If you run adequate poundage and arrow weight, the penetration penalty is academic — you still get an exit. On marginal setups, the narrower S would be the safer pick.
Durability & edge retention
This is Iron Will, so durability is a given. The blades survive bone strikes intact and the cryo-treated edge resists rolling, with users reporting the head shaves hair after hundreds of foam and bag shots.
The wider blade does present more leading edge to potential bone contact, but in practice we saw no meaningful difference in toughness versus the S-Series.
Blood trail
This is the whole point of the Wide. The extra 3/8" of cut translates to noticeably more bleeding, and field reports describe blood appearing instantly at the shot with heavy, easy-to-follow trails out past 50 yards.
For hunters who value fast recovery and short tracking jobs in thick cover, the Wide is the Iron Will to buy.
Value & who it's for
At the same lofty price as the rest of the lineup, the Wide asks the same value question — but for deer and bear hunters specifically, the bigger hole arguably makes it the smarter buy over the S.
Choose the Wide if your shots are well-placed and you want maximum blood; choose the S if you hunt the biggest game or run a lighter setup and need every inch of penetration.
Specifications
| Brand | Iron Will |
|---|---|
| Type | Fixed Blade |
| Cutting diameter | 1 3/8" |
| Blades | 2 fixed, back-sharpened single bevel |
| Grain options | 100gr, 125gr, 150gr |
| Blade / steel | A2 tool steel, ~60 HRC |
| Ferrule | One-piece tool steel |
| Pack | 3-pack |
| Approx. price | ~$130 / 3-pack |
| Best for | Whitetail, Elk, Big game |
Specs and pricing are approximate and change frequently — confirm with the retailer before buying.
FAQ
Is the Iron Will Wide better than the S-Series for deer?
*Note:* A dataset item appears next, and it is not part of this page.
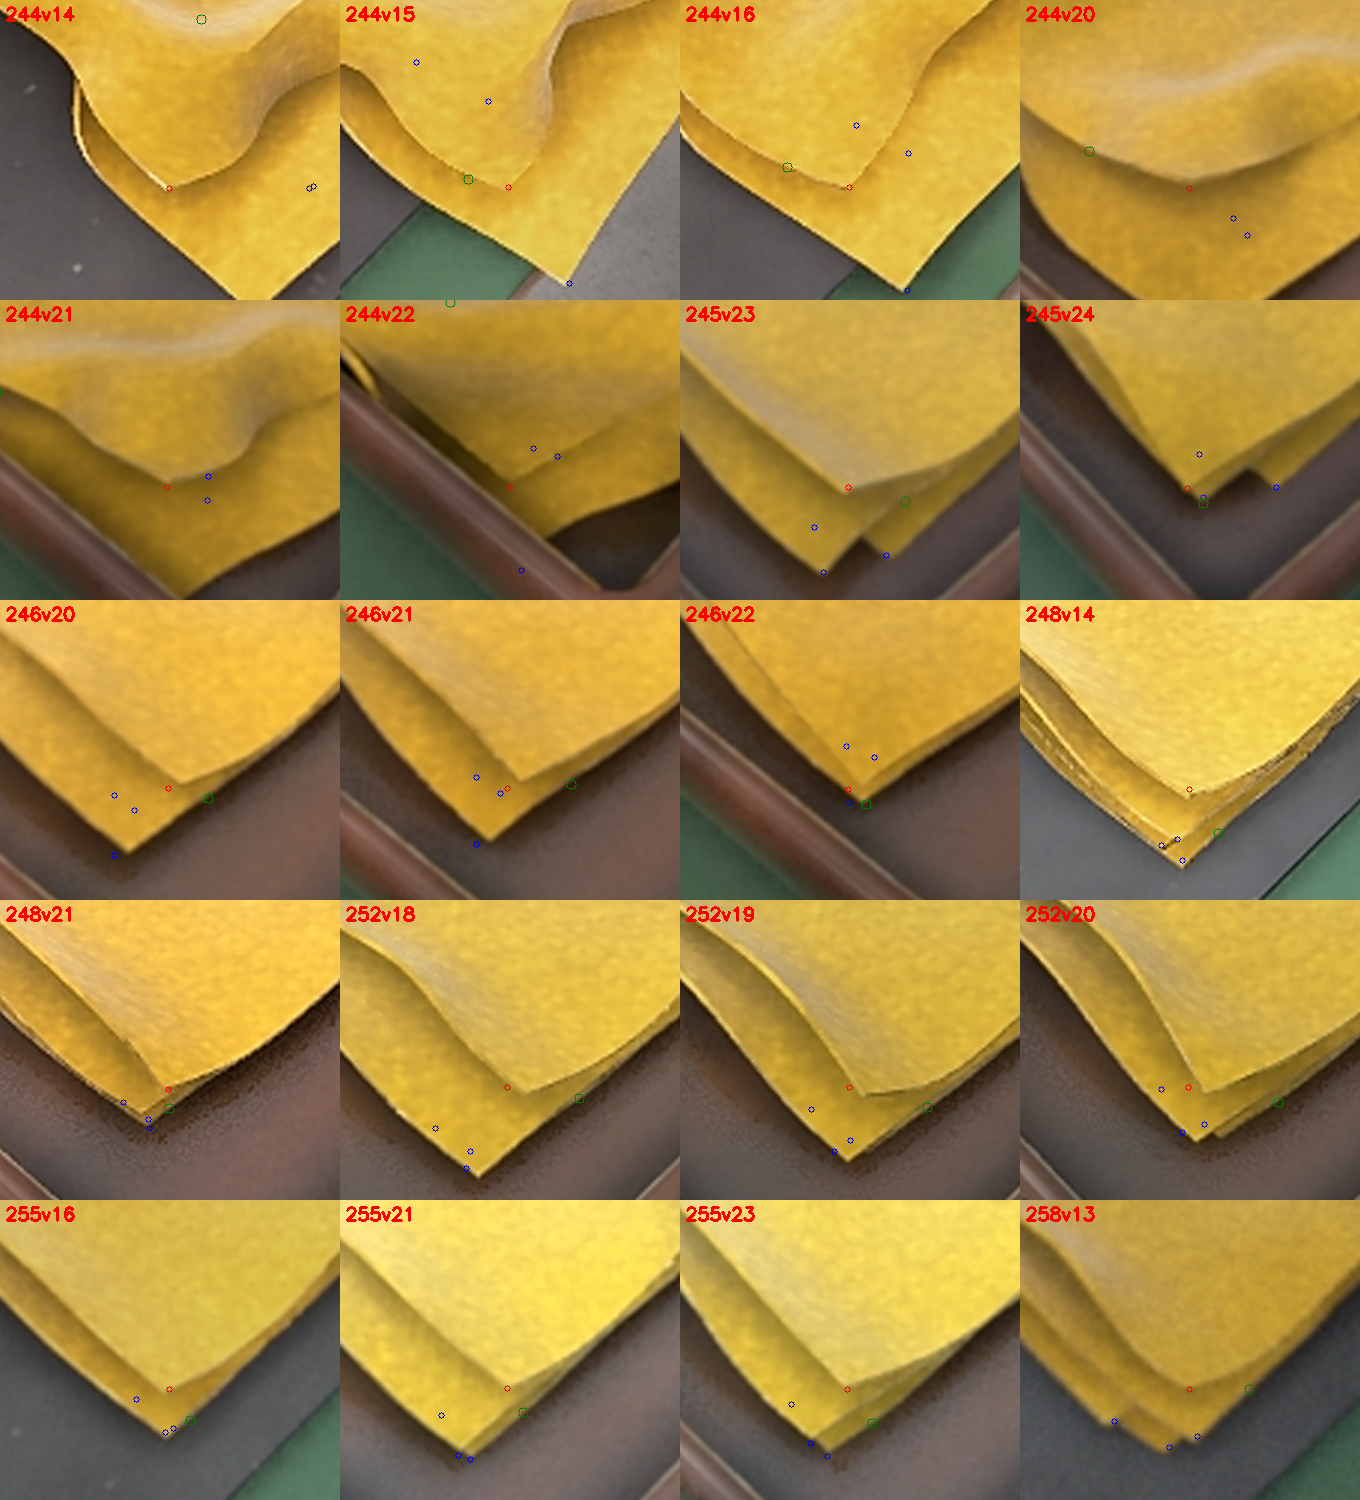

For most deer hunting, yes — the 1 3/8" cut throws far more blood while still pass-through reliable. The S-Series only pulls ahead when penetration is at a premium.
Does the Iron Will Wide penetrate enough for elk?
With adequate poundage and arrow weight it pass-throughs elk regularly. If you run a light or low-poundage setup, the narrower S-Series gives more margin.
How sharp does the Iron Will Wide stay after practice?
Owners report it still shaves hair after hundreds of practice shots, a benefit of the A2 tool steel and cryo treatment.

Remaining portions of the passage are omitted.